In the early days of automobile production, everything was “local” and “simple.” The raw materials required for the car, such as steel or rubber may have come from other destinations, but the actual processing of those materials, and the eventual assembly were all done in the same plant.
Now, we live in a much more globalized industry. A car that is ultimately sold to a customer in New York or Chicago is no longer built strictly in Detroit. Materials used in assembly can come from all corners of the world. And one vehicle may have components made by suppliers in Mexico, Canada, or even China, which are then shipped to the United States, where the vehicle will ultimately be built.
And it’s extremely unusual for a modern car to have an all-steel chassis, body panels, or other components. These pieces could be composed of alloys, plastics, composites or other materials. With all the different pieces coming together to build one vehicle, it seems like it would be difficult for an automaker to ensure consistency across all makes and models.
In fact, it isn’t easy.
Take a closer look at some of the vehicles you see in the showroom or at an auto show. You may notice that the finish on the bumper doesn’t quite match the color, texture, or gloss of the finish on the door or the side-view mirror. Because these parts may be made of different materials and/or in different environments, they require careful attention to deliver a consistent finish across the entire vehicle.
Today’s cars use diverse materials to deliver better performance and a competitive advantage. Steel is still an important component of any car, but it may sit comfortably alongside aluminum panels, plastic bumpers or fascias, composite or even carbon fiber exterior parts.
Each of these materials provides different advantages in terms of durability, flexibility, shock absorption and many other factors. But each of these materials also react differently to different substances, and that includes paint. Older paint technologies had trouble maintaining a uniform shade or color across an automobile that was comprised of steel and aluminum. It became even more problematic with plastic and composite materials.

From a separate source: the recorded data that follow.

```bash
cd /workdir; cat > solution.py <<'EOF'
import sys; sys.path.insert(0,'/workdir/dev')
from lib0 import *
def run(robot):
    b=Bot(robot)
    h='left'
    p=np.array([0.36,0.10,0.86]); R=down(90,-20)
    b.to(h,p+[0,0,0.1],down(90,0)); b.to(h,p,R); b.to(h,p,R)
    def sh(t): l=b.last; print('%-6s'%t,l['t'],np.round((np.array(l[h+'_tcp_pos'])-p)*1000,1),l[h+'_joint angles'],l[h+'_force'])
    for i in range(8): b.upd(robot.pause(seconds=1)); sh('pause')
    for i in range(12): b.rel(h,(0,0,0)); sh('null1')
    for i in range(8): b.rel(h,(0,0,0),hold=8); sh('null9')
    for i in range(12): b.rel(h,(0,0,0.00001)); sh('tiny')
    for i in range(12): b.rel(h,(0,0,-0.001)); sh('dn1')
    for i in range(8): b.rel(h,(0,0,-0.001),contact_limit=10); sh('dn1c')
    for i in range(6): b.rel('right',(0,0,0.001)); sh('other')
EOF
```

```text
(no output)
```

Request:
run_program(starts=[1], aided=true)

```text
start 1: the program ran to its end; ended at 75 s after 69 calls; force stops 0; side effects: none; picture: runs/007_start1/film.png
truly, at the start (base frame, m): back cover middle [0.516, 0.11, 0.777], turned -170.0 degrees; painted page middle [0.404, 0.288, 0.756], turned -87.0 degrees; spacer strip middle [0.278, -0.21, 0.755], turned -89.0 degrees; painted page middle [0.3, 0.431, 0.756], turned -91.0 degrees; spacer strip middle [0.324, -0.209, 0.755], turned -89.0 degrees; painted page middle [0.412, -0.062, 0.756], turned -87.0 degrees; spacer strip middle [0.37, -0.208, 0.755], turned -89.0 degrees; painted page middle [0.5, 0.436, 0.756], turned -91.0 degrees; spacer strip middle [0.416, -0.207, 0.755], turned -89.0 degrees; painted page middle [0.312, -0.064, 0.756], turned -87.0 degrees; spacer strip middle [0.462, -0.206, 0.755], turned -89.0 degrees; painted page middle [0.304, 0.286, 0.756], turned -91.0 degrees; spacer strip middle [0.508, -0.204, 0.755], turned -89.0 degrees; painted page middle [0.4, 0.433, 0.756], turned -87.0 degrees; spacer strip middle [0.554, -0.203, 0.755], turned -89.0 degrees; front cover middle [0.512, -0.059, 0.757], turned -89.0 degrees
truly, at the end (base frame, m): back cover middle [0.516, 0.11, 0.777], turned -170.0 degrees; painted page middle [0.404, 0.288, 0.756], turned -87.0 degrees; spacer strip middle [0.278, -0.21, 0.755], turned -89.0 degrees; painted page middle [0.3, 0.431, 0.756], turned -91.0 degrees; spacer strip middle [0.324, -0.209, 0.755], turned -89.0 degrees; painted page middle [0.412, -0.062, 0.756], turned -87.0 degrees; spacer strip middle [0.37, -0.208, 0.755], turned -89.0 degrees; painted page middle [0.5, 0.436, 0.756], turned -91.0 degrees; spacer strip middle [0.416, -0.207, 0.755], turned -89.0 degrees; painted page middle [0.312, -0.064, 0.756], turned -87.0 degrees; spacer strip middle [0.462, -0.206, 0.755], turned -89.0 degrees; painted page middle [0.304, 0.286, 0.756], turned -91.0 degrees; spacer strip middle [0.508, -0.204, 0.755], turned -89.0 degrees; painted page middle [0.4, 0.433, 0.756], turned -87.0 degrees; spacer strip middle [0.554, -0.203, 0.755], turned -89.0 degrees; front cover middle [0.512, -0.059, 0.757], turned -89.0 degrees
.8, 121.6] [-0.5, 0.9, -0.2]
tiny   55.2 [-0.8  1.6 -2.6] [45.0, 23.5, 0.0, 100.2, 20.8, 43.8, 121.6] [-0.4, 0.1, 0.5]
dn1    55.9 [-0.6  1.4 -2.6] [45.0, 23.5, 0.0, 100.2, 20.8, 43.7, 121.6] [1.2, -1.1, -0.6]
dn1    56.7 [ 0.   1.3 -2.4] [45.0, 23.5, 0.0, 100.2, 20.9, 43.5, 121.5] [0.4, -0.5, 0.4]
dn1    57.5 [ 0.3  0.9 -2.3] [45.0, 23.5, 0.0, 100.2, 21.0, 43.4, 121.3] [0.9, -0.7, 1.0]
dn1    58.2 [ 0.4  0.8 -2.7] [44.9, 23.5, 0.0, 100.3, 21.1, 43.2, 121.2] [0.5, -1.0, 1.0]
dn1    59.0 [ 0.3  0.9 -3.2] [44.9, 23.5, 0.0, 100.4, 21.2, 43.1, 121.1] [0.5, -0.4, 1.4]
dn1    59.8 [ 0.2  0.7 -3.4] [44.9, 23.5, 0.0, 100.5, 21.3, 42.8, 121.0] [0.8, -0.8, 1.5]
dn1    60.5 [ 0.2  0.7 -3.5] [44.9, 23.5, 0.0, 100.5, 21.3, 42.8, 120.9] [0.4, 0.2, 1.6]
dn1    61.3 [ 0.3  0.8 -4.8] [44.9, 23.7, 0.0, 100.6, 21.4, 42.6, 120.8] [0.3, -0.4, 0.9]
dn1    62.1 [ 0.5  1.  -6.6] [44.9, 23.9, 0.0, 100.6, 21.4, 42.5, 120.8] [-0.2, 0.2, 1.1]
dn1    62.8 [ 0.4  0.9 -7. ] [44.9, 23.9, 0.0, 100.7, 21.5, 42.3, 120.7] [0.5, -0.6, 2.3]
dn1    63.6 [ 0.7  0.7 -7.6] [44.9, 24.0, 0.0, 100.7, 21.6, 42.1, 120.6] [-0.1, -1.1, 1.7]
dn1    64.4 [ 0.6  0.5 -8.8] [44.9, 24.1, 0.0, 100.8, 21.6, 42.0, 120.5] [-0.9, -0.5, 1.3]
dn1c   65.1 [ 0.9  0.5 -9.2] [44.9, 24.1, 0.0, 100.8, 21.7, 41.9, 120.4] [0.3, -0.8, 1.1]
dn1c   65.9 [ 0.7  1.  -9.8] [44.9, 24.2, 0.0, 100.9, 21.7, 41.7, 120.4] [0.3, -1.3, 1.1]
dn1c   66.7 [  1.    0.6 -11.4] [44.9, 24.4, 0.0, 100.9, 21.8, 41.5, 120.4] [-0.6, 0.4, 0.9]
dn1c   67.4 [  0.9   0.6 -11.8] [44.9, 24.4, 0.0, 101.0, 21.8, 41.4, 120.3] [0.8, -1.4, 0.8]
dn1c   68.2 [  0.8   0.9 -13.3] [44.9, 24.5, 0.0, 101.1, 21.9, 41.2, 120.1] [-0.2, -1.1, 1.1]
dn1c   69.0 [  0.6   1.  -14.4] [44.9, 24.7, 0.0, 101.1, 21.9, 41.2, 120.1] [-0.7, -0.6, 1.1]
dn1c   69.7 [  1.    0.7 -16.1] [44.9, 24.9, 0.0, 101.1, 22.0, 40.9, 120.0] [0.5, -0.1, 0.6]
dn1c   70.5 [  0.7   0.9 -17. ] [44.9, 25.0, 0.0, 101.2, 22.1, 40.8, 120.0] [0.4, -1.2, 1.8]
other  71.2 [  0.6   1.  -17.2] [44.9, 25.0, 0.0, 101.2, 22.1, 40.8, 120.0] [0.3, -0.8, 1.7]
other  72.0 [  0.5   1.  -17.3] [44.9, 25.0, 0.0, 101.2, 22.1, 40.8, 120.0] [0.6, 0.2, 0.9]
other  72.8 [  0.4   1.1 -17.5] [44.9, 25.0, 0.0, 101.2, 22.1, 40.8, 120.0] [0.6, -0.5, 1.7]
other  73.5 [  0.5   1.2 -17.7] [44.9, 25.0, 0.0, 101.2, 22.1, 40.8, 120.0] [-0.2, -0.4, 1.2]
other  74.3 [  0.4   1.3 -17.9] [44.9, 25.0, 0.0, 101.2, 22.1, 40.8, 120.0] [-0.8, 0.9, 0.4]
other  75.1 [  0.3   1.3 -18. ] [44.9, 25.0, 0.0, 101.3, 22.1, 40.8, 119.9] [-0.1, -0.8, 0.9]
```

These days, many of these material issues can be resolved through meticulous process control, which allows the paint, when applied, to perform more consistently, and more reliably, producing a uniform look regardless of what substrate it is put on. One of these critical process variables is temperature.
The other issue with working on a global industrial level is that different parts of a car may be coming from different parts of the world. Each factory resides in a different region and may have to develop its own methods of construction or proportions of materials used due to variations in climate and ambient temperature. In another of our articles, Daily vs. Seasonal Temperature Changes, we look at how daily changes in ambient temperature can impact the performance of a paint process, as well as the quality of the finished product.
On top of this, different countries themselves may have different requirements for a car that is, ostensibly, supposed to be part of a well-established product line. The Ford Mustang, for example, had numerous variants in the hoods available. These production differences could also require diverse paint formulations and process controls to achieve a uniform look and color for the vehicle.
Modern automobiles are more complex pieces of hardware that are being produced faster and more efficiently than ever before. But without dedicated temperature control solutions, the auto manufacturing and paint process will have trouble delivering the consistency and quality that customers demand.